La loi du 2 aout 2021 permet désormais à la femme célibataire d’avoir recours à la PMA et de mettre au monde un enfant qu’elle élèvera seule avec l’aide éventuelle de la collectivité, à laquelle toute famille monoparentale peut prétendre. Pourquoi s’encombrer d’un homme ? Mais elle permet également à la femme qui vit en couple avec une autre femme de mettre au monde un enfant, et de désigner l’autre femme comme le second « parent »  de l’enfant. On s’est d’ailleurs demandé s’il n’était pas opportun, dans ce couple de femmes, de permettra à l’une, de porter l’ovocyte fécondé de l’autre, aux fins de bien rester en famille en donnant à l’enfant deux véritables mères. Pourquoi, quand on est femme, ne pas prendre une femme dans l’intérêt de l’enfant ? N’est-il pas préférable pour un enfant d’avoir deux parents plutôt qu’un ?

Dans cette nouvelle société formée d’amazones, nous observons que les hommes peuvent eux aussi se mettre en couple… mais on constate que le droit d’être, ne serait-ce qu’ en partie, parents biologiques leur est fermé : la GPA est toujours interdite car on ne veut pas « chosifier » la mère porteuse. Les lois de bioéthique font du couple d’hommes un couple d’eunuques et c’est aussi le message qu’elles apportent. Car nous comprenons que la transmission de la parenté ne semble plus l’affaire d’un couple formé d’un homme et d’une femme, mais qu’elle est devenue au contraire le monopole de la femme ou des femmes.  L’homme seul ne peut rien faire et devient socialement inutile. Au mieux, la loi l’abaisse au simple rang de tiers « donneur de gamètes anonymes » qui ne pourra en tout et pour tout fournir à l’enfant, devenu majeur, qu’une sorte de  « certificat d’appellation d’origine » à défaut de lui offrir un  lien de parenté et un nom. En attendant bien sûr que ne se développe le marché des gamètes artificiels…

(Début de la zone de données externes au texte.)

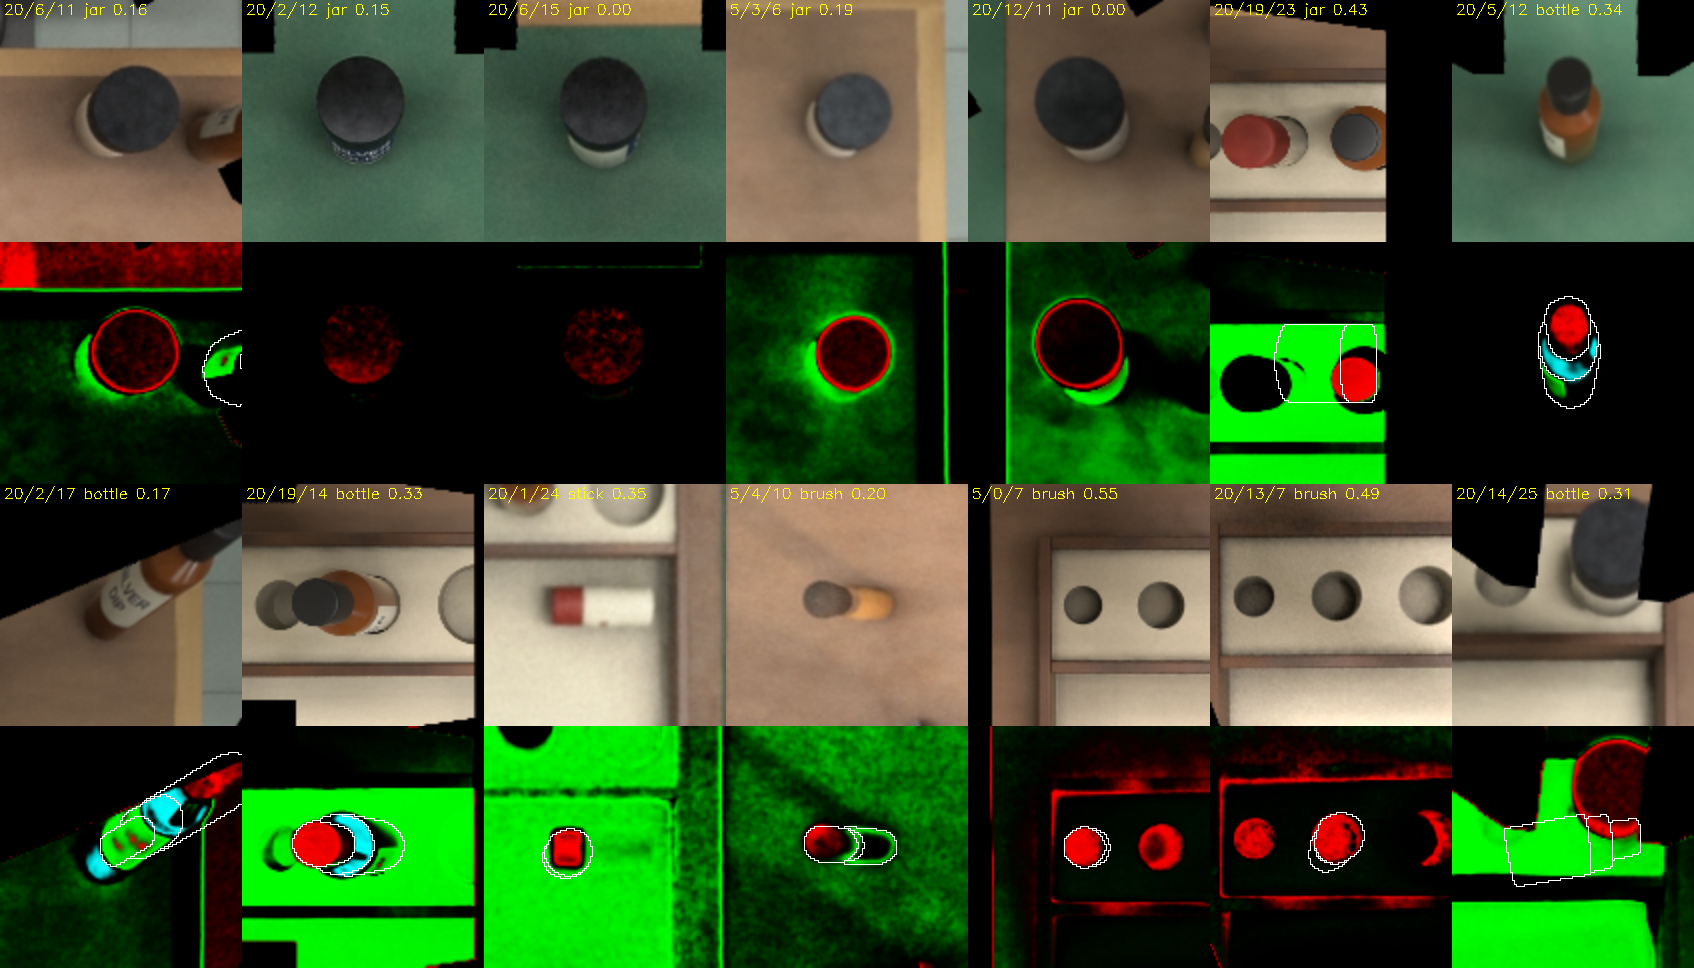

Cette loi bouleversante a aussi transformé l’activité médicale en réifiant un peu plus l’embryon : le médecin n’est plus là pour assister la Nature défaillante, mais bel et bien pour la remplacer puisqu’on lui demande désormais de fabriquer un embryon à l’aide de gamètes. L’enfant n’est plus l’œuvre d’un homme et d’une femme qui se donnent au bénéfice d’une rencontre parfois organisée. Mais il devient l’œuvre d’un médecin qui favorise in vitro le contact de gamètes mâles et femelles (en une curieuse surprise-partie…), pour satisfaire le « projet » voulu par deux femmes : l’enfant n’est plus le produit de l’amour mais de la volonté. Est-il bien sûr que les mots « je t’aime » soient synonymes de « je te veux » ? L’embryon congelé  est abaissé dans sa définition au rang de « chose consomptible » susceptible d’entrer dans la catégorie des produit défectueux  si l’objet fourni ne correspond pas à la commande (Xavier Labbée « L’enfant conçu ex utero » Juris-Classeur Fascicule 52 Février 2022 Ed Lexis Nexis).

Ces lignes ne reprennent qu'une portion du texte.